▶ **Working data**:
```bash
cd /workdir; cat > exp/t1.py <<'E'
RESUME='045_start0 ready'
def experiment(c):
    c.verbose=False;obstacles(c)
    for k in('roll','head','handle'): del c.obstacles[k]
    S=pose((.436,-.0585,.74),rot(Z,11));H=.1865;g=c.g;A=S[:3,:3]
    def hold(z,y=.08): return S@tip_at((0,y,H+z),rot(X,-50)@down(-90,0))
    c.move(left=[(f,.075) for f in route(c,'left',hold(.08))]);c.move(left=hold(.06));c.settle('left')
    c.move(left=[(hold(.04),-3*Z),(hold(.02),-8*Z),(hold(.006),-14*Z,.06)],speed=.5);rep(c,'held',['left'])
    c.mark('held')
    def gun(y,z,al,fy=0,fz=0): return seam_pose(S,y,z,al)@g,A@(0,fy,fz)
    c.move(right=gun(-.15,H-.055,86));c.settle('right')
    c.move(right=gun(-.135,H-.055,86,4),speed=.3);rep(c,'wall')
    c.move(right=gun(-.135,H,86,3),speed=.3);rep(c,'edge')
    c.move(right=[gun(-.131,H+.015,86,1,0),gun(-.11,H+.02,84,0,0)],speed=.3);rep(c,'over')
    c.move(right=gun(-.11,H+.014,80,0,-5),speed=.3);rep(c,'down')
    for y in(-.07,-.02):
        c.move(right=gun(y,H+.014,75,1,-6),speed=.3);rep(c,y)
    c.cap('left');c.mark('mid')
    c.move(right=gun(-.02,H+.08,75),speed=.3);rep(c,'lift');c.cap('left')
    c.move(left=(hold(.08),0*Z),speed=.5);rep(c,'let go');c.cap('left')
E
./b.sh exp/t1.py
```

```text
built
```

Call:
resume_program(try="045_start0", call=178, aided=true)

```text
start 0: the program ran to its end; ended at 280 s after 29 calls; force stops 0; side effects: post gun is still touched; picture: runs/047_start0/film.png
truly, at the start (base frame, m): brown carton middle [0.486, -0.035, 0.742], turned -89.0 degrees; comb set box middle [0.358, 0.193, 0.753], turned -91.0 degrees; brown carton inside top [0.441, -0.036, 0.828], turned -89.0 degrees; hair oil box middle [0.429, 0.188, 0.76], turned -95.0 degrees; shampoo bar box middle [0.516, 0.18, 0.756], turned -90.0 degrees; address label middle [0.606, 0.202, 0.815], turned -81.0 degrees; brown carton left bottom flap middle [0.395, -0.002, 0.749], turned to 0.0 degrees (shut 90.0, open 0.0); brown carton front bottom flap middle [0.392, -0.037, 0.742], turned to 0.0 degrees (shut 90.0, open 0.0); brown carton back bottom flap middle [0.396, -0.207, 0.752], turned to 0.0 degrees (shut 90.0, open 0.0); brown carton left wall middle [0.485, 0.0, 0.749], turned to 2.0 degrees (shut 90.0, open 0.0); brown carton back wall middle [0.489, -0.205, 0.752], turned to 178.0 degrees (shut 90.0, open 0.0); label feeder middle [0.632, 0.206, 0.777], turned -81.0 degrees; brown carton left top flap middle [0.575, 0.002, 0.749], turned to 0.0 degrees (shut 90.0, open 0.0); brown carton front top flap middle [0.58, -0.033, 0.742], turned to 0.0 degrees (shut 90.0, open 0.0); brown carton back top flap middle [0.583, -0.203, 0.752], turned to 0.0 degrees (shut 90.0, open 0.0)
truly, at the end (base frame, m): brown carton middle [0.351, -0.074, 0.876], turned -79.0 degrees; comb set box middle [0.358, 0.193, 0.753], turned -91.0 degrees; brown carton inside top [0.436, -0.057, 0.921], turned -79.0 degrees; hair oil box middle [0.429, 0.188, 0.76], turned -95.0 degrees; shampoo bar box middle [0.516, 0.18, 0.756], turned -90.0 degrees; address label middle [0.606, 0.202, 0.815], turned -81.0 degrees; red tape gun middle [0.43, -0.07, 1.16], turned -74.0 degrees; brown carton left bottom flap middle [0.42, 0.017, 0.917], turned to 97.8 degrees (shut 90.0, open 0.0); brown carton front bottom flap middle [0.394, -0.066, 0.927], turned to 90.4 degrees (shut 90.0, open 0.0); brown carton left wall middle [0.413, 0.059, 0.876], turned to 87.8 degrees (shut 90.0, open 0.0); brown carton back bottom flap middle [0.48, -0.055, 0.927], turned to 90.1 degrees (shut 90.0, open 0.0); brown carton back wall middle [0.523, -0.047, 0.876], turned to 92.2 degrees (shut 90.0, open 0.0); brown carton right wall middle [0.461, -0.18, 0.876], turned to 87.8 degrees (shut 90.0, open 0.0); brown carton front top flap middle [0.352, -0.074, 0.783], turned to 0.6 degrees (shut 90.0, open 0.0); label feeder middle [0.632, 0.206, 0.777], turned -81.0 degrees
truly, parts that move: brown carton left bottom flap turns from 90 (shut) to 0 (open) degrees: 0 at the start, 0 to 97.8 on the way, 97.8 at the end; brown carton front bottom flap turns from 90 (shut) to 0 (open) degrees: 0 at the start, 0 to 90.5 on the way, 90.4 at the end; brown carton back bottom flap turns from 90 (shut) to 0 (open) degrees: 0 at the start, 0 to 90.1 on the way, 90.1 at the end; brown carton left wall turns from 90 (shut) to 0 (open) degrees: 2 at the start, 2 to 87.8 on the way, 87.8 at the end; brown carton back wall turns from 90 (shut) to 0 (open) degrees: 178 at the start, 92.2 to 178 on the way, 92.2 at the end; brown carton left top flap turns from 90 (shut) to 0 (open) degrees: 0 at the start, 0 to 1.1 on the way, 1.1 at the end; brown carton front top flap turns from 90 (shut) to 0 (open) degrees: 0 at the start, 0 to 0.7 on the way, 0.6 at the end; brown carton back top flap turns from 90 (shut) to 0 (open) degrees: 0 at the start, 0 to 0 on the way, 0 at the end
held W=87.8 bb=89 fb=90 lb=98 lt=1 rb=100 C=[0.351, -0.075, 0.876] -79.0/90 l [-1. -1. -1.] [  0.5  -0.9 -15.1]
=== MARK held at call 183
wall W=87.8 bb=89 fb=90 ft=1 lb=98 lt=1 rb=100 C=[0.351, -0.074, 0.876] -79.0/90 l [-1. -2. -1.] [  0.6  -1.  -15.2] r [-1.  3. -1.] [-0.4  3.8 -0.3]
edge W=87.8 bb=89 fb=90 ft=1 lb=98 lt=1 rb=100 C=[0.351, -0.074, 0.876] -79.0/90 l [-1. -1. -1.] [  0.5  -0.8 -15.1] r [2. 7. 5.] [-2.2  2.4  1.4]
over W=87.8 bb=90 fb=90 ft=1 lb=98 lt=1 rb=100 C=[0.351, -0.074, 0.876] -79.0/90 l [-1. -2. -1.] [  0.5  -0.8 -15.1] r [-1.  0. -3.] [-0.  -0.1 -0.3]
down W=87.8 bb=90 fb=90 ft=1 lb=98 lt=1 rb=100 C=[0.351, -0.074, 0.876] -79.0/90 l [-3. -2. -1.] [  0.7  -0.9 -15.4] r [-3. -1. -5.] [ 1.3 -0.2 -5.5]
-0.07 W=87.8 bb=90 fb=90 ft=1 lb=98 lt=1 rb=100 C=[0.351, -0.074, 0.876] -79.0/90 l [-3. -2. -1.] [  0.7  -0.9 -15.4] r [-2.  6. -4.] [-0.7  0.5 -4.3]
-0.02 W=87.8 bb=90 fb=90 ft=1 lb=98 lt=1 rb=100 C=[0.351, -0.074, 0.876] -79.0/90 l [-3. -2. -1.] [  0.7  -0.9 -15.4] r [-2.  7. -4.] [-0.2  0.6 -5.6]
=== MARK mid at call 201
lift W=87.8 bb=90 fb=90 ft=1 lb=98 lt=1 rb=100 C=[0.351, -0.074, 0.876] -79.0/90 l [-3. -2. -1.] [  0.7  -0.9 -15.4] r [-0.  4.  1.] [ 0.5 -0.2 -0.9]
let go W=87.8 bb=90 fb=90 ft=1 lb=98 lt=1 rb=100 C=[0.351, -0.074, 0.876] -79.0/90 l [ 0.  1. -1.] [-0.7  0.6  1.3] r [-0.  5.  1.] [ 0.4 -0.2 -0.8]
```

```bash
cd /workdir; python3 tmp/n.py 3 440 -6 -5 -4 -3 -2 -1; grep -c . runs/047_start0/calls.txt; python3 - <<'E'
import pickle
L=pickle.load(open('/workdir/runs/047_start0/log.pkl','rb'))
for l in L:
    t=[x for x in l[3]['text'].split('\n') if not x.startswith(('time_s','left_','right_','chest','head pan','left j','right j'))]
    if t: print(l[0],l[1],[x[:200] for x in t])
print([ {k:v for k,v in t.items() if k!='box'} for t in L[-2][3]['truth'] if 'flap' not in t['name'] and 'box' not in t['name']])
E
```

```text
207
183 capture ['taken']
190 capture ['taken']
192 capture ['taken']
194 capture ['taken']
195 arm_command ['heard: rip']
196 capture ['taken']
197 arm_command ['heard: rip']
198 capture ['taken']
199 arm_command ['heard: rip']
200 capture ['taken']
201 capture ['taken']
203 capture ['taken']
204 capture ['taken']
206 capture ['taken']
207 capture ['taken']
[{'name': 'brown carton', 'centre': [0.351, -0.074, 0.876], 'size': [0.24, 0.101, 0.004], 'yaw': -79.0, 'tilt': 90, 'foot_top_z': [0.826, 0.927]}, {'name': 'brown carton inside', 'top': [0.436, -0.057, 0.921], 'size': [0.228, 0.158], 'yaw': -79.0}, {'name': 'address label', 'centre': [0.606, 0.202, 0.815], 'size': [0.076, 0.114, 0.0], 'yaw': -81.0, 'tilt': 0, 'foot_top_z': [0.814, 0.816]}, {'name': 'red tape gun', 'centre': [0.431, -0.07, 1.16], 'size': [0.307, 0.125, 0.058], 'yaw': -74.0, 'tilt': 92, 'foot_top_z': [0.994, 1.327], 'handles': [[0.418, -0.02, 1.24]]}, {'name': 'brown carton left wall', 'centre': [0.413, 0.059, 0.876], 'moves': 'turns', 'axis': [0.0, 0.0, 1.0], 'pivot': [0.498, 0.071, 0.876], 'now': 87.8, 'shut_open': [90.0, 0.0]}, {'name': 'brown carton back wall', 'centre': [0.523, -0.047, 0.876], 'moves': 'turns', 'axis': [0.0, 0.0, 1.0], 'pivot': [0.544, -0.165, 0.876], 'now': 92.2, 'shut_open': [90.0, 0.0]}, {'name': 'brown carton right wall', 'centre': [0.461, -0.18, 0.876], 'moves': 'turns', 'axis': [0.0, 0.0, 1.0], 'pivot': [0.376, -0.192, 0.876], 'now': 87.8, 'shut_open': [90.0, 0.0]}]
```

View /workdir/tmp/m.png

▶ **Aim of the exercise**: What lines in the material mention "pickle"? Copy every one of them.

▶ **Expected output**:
import pickle
L=pickle.load(open('/workdir/runs/047_start0/log.pkl','rb'))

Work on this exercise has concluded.